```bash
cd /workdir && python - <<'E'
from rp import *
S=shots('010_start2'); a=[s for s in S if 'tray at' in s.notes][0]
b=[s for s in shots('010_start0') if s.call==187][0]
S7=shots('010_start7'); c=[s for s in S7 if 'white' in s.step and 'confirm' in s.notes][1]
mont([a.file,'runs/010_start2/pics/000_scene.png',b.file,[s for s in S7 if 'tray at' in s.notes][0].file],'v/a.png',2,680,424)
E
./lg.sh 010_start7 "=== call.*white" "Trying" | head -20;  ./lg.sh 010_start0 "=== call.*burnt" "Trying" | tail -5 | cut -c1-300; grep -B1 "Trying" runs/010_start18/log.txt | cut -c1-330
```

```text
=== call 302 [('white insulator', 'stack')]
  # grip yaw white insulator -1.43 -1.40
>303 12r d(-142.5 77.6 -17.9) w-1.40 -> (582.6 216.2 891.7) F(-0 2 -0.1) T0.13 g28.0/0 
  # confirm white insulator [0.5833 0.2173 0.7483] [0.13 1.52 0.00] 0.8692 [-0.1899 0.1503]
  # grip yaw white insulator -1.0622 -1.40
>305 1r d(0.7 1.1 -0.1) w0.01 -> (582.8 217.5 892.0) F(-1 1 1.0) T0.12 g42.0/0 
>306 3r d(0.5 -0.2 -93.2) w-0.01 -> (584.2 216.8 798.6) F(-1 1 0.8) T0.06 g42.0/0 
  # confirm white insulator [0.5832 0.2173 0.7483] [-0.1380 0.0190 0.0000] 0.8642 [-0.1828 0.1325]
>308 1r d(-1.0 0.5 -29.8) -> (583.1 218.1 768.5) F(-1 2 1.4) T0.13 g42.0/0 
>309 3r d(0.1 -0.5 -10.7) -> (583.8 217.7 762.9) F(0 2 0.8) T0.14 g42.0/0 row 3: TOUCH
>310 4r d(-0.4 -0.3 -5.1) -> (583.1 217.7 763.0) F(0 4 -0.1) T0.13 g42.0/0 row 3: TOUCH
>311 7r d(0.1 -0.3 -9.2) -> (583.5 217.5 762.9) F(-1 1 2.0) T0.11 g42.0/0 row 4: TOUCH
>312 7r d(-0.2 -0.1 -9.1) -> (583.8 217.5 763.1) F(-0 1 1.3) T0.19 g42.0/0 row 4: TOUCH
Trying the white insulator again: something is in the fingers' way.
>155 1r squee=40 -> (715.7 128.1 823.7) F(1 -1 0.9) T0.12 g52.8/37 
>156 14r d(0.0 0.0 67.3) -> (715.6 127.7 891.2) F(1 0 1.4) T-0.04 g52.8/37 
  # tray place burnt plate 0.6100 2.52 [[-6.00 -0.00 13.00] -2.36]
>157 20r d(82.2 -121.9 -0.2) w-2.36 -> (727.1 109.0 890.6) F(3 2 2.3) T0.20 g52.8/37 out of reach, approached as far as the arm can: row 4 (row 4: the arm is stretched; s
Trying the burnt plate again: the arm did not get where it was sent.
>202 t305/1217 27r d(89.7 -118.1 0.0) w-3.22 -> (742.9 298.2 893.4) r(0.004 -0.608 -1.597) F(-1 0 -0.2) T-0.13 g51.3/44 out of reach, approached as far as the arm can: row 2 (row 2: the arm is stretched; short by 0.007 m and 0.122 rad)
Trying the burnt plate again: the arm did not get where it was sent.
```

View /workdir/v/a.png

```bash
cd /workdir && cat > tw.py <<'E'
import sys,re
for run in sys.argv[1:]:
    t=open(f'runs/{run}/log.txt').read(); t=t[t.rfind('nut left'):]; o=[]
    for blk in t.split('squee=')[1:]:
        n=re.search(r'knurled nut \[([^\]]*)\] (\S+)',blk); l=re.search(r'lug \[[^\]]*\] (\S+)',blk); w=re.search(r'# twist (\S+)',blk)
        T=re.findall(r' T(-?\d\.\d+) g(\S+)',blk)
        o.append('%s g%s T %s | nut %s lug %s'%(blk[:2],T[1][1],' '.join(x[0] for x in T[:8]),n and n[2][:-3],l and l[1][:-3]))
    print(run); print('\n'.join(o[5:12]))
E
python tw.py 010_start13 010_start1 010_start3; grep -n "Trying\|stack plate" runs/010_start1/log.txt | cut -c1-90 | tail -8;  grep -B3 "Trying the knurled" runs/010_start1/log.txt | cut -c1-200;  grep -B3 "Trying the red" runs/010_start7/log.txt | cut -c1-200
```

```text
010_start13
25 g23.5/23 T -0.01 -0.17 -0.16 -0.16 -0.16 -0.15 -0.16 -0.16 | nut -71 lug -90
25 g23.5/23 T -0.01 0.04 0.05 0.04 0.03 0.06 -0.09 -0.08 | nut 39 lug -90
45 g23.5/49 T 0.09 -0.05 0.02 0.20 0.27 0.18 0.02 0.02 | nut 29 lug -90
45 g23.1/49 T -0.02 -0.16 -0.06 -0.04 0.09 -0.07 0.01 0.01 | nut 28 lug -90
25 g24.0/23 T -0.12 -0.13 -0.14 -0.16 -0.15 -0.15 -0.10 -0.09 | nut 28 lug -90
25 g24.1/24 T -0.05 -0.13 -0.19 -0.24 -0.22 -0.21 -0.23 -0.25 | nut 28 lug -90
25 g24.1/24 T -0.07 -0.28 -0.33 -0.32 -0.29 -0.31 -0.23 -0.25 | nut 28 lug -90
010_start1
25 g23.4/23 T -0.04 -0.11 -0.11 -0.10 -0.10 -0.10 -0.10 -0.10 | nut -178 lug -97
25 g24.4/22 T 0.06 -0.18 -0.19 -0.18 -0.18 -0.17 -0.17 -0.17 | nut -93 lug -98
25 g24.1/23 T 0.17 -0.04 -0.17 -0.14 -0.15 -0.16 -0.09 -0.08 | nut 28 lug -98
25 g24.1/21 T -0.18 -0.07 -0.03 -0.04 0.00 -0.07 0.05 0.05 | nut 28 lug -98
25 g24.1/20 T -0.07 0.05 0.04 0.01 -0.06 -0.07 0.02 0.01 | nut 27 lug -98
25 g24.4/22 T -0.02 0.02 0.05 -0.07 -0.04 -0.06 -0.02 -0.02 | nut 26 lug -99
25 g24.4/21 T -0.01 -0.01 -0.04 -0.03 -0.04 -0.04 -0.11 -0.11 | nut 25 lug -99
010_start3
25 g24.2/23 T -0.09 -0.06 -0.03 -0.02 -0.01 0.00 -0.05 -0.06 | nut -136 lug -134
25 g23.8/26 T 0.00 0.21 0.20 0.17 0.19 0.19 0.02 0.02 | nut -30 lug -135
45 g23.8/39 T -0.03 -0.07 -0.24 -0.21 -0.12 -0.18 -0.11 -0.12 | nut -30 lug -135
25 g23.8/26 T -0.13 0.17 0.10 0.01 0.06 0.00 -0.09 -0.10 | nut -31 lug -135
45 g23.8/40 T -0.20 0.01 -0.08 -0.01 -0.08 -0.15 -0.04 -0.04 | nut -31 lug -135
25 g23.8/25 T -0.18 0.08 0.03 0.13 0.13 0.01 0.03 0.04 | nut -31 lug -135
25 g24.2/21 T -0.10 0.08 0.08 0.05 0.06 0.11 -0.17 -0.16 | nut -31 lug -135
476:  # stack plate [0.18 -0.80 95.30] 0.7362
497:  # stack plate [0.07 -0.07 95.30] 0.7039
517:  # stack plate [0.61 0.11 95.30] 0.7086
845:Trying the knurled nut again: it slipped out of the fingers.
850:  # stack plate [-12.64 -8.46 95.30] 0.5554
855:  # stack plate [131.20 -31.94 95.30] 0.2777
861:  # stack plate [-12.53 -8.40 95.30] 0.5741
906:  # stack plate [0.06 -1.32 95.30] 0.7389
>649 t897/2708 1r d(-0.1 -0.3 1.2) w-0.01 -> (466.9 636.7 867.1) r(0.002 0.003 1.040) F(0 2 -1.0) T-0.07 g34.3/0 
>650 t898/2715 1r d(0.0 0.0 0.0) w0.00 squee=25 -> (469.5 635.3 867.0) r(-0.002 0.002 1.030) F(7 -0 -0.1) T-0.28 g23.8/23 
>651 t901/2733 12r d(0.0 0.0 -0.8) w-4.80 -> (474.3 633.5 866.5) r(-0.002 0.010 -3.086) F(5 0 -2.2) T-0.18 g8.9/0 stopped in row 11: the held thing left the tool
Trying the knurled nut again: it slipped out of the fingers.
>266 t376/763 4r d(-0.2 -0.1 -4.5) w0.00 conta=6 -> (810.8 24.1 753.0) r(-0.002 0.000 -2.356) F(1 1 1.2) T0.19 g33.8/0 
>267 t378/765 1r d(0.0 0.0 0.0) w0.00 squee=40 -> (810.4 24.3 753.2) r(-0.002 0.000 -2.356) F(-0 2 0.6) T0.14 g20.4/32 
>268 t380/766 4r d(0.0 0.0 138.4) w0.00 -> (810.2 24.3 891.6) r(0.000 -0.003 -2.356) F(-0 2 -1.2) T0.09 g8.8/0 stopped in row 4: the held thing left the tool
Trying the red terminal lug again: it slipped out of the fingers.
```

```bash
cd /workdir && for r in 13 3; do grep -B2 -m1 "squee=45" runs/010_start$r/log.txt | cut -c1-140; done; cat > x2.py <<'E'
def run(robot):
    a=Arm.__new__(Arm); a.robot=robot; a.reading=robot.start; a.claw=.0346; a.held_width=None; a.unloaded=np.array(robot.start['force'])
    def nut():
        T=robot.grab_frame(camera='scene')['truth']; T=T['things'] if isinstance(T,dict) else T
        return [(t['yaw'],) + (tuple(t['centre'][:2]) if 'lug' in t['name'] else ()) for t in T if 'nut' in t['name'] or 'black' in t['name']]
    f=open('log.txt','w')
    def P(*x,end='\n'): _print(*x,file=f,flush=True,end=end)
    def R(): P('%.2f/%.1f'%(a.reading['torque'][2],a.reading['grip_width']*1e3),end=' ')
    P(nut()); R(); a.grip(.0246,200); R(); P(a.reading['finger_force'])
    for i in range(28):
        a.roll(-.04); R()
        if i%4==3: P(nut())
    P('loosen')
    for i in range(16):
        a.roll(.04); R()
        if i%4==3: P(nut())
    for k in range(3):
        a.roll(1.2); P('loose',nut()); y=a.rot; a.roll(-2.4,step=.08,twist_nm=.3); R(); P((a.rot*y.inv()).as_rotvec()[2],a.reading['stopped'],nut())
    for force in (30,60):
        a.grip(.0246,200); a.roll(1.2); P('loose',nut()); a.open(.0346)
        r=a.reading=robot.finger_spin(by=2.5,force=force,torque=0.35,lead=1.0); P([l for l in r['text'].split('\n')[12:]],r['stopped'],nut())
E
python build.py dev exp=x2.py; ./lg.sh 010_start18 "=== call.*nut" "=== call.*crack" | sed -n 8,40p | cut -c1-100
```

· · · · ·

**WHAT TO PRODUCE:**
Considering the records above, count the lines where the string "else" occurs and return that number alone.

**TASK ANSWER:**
2